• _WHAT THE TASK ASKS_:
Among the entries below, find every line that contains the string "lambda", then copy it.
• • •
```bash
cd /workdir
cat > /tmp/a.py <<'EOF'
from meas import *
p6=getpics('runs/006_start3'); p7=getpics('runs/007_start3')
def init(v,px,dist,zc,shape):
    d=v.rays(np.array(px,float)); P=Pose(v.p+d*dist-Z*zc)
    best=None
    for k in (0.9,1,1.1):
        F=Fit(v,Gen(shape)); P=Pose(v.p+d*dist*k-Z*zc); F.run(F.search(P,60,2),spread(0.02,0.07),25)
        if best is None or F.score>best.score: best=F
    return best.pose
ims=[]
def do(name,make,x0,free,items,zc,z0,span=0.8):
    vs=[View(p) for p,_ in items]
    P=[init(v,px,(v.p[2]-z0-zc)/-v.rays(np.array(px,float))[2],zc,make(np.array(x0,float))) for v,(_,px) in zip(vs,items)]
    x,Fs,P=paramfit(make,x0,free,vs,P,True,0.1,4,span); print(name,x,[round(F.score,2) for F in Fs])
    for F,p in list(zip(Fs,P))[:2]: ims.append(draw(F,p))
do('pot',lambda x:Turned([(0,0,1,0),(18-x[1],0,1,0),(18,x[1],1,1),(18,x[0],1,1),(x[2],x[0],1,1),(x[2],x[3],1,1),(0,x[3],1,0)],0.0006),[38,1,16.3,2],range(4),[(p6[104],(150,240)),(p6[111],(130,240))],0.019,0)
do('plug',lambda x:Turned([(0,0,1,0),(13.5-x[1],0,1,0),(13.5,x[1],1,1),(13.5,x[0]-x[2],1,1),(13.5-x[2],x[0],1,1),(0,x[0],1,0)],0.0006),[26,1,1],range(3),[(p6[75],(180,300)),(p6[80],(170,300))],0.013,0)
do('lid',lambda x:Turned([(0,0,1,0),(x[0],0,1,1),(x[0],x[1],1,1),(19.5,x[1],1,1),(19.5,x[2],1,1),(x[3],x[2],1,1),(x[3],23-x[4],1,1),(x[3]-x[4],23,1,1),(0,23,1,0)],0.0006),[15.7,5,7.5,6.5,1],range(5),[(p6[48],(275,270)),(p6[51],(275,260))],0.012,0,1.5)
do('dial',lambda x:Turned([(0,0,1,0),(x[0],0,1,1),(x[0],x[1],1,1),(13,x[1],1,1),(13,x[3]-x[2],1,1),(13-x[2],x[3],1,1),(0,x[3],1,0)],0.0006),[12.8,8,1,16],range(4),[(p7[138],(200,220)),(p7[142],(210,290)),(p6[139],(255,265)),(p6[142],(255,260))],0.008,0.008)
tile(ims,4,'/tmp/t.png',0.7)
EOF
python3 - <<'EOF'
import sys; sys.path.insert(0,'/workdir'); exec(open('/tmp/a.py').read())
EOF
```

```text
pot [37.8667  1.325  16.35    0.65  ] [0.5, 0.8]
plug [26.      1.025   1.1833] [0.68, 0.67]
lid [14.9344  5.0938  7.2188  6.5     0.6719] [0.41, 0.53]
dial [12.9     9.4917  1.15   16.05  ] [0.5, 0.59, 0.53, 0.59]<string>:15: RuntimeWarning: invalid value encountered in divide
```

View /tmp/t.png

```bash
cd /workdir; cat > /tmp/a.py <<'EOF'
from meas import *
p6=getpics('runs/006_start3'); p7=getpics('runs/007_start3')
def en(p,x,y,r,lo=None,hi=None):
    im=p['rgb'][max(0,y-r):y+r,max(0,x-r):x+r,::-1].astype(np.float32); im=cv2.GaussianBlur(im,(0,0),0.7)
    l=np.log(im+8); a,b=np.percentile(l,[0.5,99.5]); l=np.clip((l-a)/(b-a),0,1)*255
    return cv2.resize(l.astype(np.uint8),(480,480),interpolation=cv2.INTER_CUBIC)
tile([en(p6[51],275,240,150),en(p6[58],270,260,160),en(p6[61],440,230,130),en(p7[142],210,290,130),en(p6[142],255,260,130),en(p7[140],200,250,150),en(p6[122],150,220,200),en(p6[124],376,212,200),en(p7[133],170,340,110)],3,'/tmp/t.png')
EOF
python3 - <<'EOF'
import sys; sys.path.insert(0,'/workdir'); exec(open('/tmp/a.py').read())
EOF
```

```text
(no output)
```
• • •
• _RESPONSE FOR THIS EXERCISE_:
do('pot',lambda x:Turned([(0,0,1,0),(18-x[1],0,1,0),(18,x[1],1,1),(18,x[0],1,1),(x[2],x[0],1,1),(x[2],x[3],1,1),(0,x[3],1,0)],0.0006),[38,1,16.3,2],range(4),[(p6[104],(150,240)),(p6[111],(130,240))],0.019,0)
do('plug',lambda x:Turned([(0,0,1,0),(13.5-x[1],0,1,0),(13.5,x[1],1,1),(13.5,x[0]-x[2],1,1),(13.5-x[2],x[0],1,1),(0,x[0],1,0)],0.0006),[26,1,1],range(3),[(p6[75],(180,300)),(p6[80],(170,300))],0.013,0)
do('lid',lambda x:Turned([(0,0,1,0),(x[0],0,1,1),(x[0],x[1],1,1),(19.5,x[1],1,1),(19.5,x[2],1,1),(x[3],x[2],1,1),(x[3],23-x[4],1,1),(x[3]-x[4],23,1,1),(0,23,1,0)],0.0006),[15.7,5,7.5,6.5,1],range(5),[(p6[48],(275,270)),(p6[51],(275,260))],0.012,0,1.5)
do('dial',lambda x:Turned([(0,0,1,0),(x[0],0,1,1),(x[0],x[1],1,1),(13,x[1],1,1),(13,x[3]-x[2],1,1),(13-x[2],x[3],1,1),(0,x[3],1,0)],0.0006),[12.8,8,1,16],range(4),[(p7[138],(200,220)),(p7[142],(210,290)),(p6[139],(255,265)),(p6[142],(255,260))],0.008,0.008)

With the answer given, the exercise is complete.